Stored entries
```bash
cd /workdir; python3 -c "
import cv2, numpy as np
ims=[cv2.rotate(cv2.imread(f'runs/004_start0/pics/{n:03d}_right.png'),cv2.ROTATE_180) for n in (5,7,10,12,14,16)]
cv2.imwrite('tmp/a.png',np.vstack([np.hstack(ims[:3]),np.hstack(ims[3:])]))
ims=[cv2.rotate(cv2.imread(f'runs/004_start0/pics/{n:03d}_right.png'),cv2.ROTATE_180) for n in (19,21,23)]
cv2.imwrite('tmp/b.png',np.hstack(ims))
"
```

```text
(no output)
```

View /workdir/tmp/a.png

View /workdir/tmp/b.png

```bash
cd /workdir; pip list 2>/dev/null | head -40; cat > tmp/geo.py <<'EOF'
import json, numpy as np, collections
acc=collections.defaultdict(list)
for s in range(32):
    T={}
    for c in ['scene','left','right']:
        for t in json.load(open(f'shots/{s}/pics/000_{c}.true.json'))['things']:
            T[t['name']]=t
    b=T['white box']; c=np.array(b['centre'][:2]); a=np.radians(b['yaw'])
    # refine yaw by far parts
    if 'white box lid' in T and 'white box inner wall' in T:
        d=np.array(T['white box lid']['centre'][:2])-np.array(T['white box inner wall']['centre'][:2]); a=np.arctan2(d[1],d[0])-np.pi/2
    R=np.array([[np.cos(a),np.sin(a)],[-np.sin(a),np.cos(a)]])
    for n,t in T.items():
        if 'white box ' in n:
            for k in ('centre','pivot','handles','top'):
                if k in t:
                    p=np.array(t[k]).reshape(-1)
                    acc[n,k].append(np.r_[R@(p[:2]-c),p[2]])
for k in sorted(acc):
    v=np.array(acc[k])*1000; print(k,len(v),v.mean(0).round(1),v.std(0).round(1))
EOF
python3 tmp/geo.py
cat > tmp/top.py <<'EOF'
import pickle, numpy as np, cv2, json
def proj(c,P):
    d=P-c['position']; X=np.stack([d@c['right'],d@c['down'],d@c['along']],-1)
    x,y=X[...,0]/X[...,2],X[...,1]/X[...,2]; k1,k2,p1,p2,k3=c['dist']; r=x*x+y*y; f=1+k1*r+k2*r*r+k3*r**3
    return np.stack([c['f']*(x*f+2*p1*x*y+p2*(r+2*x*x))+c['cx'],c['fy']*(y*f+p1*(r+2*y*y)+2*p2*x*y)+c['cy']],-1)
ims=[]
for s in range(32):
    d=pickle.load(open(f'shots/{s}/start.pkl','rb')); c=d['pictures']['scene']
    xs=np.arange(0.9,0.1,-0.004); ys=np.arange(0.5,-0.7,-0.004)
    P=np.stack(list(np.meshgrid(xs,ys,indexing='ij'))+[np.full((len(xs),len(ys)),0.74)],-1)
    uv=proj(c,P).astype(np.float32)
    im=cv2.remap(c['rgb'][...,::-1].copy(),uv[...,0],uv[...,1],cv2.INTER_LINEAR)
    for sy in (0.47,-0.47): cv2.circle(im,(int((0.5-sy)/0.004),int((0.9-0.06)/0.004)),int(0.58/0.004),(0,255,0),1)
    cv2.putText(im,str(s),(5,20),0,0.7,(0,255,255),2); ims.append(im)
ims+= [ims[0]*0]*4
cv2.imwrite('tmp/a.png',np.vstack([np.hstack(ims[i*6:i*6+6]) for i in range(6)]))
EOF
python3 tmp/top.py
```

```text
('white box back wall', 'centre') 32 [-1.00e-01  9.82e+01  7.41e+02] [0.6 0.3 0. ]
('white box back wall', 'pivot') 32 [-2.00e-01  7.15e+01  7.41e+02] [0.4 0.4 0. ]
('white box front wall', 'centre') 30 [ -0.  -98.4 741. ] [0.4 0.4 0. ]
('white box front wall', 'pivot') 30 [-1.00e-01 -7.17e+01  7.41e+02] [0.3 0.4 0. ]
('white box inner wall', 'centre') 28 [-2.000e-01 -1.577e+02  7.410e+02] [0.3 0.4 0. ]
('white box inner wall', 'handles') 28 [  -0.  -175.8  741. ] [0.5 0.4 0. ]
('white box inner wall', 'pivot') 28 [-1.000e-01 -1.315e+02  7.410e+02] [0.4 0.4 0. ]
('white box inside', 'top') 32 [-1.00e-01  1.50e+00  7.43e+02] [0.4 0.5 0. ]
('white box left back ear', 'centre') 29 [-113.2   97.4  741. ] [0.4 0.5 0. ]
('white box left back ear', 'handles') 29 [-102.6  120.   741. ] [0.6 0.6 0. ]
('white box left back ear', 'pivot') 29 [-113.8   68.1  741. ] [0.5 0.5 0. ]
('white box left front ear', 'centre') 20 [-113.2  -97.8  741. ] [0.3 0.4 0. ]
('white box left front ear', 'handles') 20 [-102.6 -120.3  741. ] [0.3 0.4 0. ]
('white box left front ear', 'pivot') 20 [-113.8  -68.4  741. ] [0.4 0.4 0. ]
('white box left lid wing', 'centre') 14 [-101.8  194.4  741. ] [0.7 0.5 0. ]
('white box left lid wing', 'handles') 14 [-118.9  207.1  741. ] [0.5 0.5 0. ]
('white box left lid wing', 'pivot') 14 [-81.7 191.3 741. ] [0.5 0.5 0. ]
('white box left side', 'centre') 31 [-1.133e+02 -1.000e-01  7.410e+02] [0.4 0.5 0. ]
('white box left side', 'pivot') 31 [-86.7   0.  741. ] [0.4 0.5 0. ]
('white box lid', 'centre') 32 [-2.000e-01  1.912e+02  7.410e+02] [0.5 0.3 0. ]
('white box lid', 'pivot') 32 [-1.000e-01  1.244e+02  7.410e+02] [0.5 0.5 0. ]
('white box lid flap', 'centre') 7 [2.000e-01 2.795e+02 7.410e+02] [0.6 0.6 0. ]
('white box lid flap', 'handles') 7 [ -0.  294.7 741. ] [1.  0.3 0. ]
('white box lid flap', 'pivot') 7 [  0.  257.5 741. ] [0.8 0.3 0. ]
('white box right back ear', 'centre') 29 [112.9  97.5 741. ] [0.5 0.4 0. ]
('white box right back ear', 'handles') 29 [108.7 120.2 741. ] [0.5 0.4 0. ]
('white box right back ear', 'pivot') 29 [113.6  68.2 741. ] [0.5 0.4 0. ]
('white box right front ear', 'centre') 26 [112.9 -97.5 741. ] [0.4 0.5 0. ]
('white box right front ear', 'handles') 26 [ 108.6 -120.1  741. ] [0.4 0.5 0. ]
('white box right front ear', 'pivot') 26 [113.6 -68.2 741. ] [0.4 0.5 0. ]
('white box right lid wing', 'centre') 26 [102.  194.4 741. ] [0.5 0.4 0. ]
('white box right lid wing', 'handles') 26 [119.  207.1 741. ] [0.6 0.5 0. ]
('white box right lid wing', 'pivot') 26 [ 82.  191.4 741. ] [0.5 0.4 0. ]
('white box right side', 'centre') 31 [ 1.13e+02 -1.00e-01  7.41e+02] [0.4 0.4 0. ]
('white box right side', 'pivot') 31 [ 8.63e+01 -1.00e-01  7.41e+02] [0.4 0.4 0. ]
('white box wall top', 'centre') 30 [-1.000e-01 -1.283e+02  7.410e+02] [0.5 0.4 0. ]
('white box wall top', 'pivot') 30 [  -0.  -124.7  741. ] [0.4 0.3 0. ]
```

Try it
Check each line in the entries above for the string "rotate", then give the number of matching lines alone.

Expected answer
2